The first step in this simplified explanation is to realize that if there magically appeared a hole just beneath the apple tree, extending all the way through the Earth, the apple would fall through the Earth to the other side and then return to the branch from which it fell. This would be a one-dimensional orbit, as shown in Fig. 13.3.

Fig. 13.3

If it didn’t hit a hard surface, the apple would travel through the Earth and back

The question now becomes why would the apple go through this degenerate orbit, rather than simply sit on the tree? Figure 13.4 depicts the two ways the apple could travel, one of them hypothetical. In each case the apple moves from the first event (when it is on the tree and starts to fall) to the second event, in which it is again on the tree. If a uniform density is assumed, the time to reach the Earth’s center is about 42 min; more realistic models compute values about 10% less (Klotz 2015).

Fig. 13.4

The two possible paths an apple can take between two events at which it is at the tree. The horizontal line at 1.0 Earth radius is the (hypothetical) path in which it remains stationary. The second path takes the apple through a hole in the Earth and back, generating the sinusoid in the figure

We now make the assumption that minimizing the action (proper time) over each segment of the apple’s path through its fall (a local effect) is equivalent to minimizing the action over the entire path (a global effect); in complex gravitational fields, this would not necessarily be the case. As the distance separation between the start and end points of the two possible paths is zero, the relative change in proper time is not obscured by the issue of defining simultaneity. Therefore, the reason the apple chooses to fall is because it will have aged less with respect to a hypothetical apple that stayed fixed to the tree (and not in free fall). The reason it would have aged less is gravitational time dilation – clocks in a gravitational field go slower. Large slowdowns involving black holes are the substance of movies; in our case the average frequency dilation is of order 10⁻⁹. We therefore find that the apple is willing to transverse four Earth radii (2.4 × 10⁴ km) so that after its return about 10⁴ s later, its proper time will age less by about 10⁻⁵ s.

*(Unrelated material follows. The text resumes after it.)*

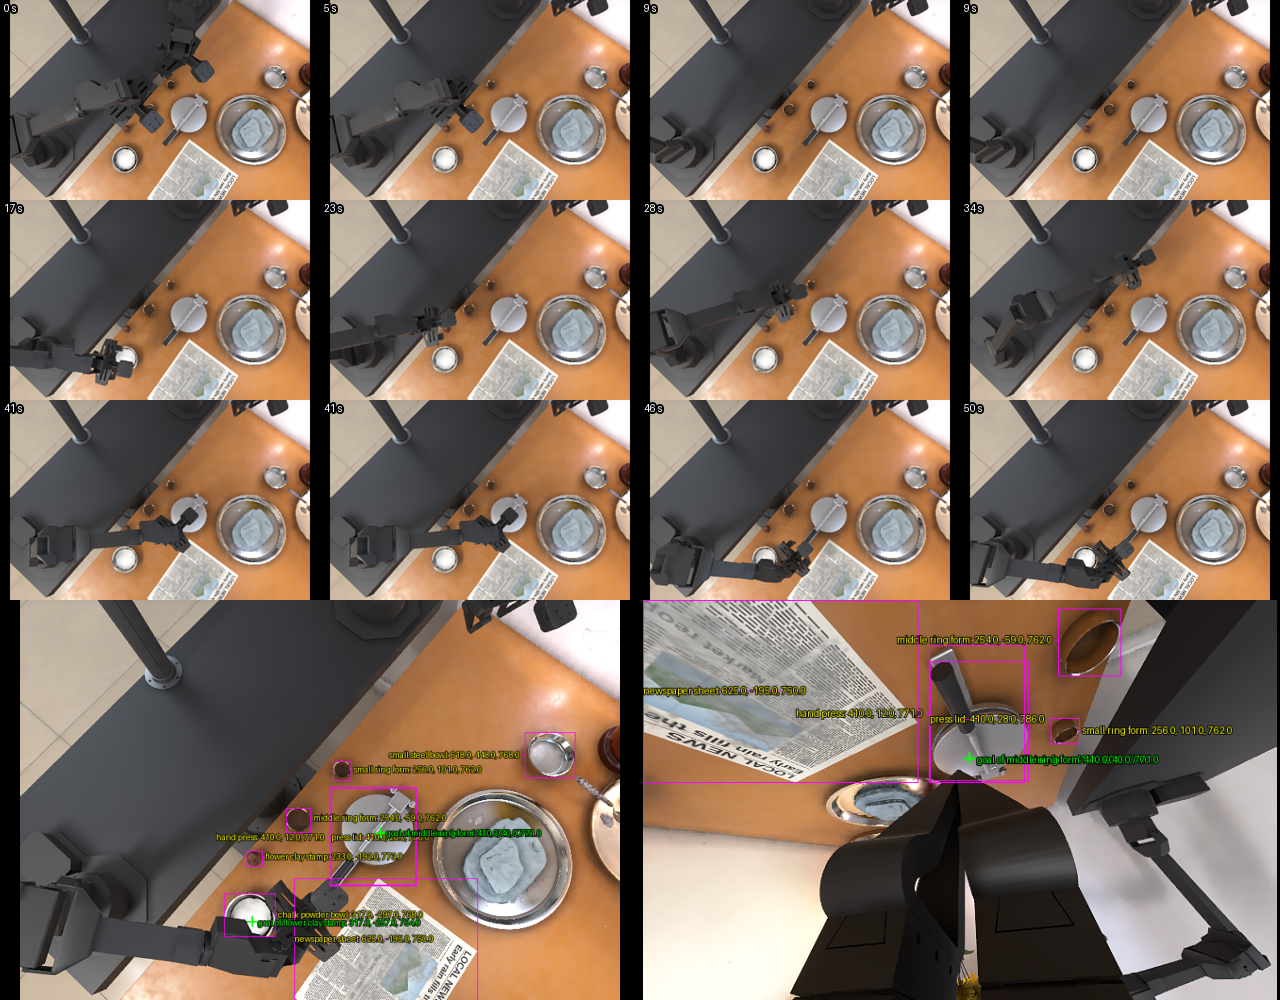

USNO Tests of Einstein’s Equivalence Principle (EEP)

Einstein’s equivalence principle is at the foundation of relativity. It states that an observer cannot, by local measurements, distinguish between a gravitational field and acceleration. It follows that there always exists an accelerating frame for which the laws of special relativity apply locally and in which gravitation should be entirely ignored. This principle has several variants (Will 2014). The strong EEP is that this principle holds even when the energy of gravitation is considered. Lorentz invariance applies to the motion of the observer, and Local Position Invariance (LPI) stipulates that EEP holds anywhere in the universe (and therefore in any gravitational field). The Schiff conjecture is that a violation of any of these variants of EEP implies a violation of the others; this conjecture can be proven if one is willing to assume the conservation of energy (Lightman and Lee 1973). Many theories of quantum gravity predict violations of EEP at some level, and therefore, every test has the potential to constrain these theories.

Search for EEP (LPI) Violations in Annual Solar Potential Variations

Piel et al. (2013) looked for dependence on the solar gravitational potential in frequency differences between the four USNO rubidium fountains, the USNO cesium ensemble, and elements of the USNO hydrogen maser ensemble. Since the solar potential, as experienced by the Earth, varies with a 1-year periodicity, any frequency variations in phase with this potential could be ascribed to an atom-dependent violation of EEP. They found no variations, to a 1-sigma upper limit of 1.3 × 10⁻⁶ in the LPI-violating parameter β for hydrogen-cesium and 1.7 × 10⁻⁵ for rubidium-hydrogen. Figure 13.5 shows best fits to an annual variation in the frequency differences, scaled for display. Figure 13.6 shows how the USNO data have reduced the upper limits to possible variations in the fine structure constant, the electron/proton mass ratio, and the quantum chromodynamic parameter ratio m _q/Λ _QCD.

Fig. 13.5

Best fits to annual term in frequency difference between different types of clocks, scaled as shown for display. The upper plot is one hydrogen maser minus the cesium ensemble, and the lower plot gives one hydrogen maser minus the rubidium fountain average. Figure extracted from Piel et al. (2013)

Fig. 13.6

Constraints on the coupling of three ratios of physical constants to the solar gravitational potential. The gray bands show the constraints from previous measurements, the squares show the constraints imposed using only USNO data, and the diamonds show the tighter constraints when all data are combined. Figure extracted from Piel et al. (2013)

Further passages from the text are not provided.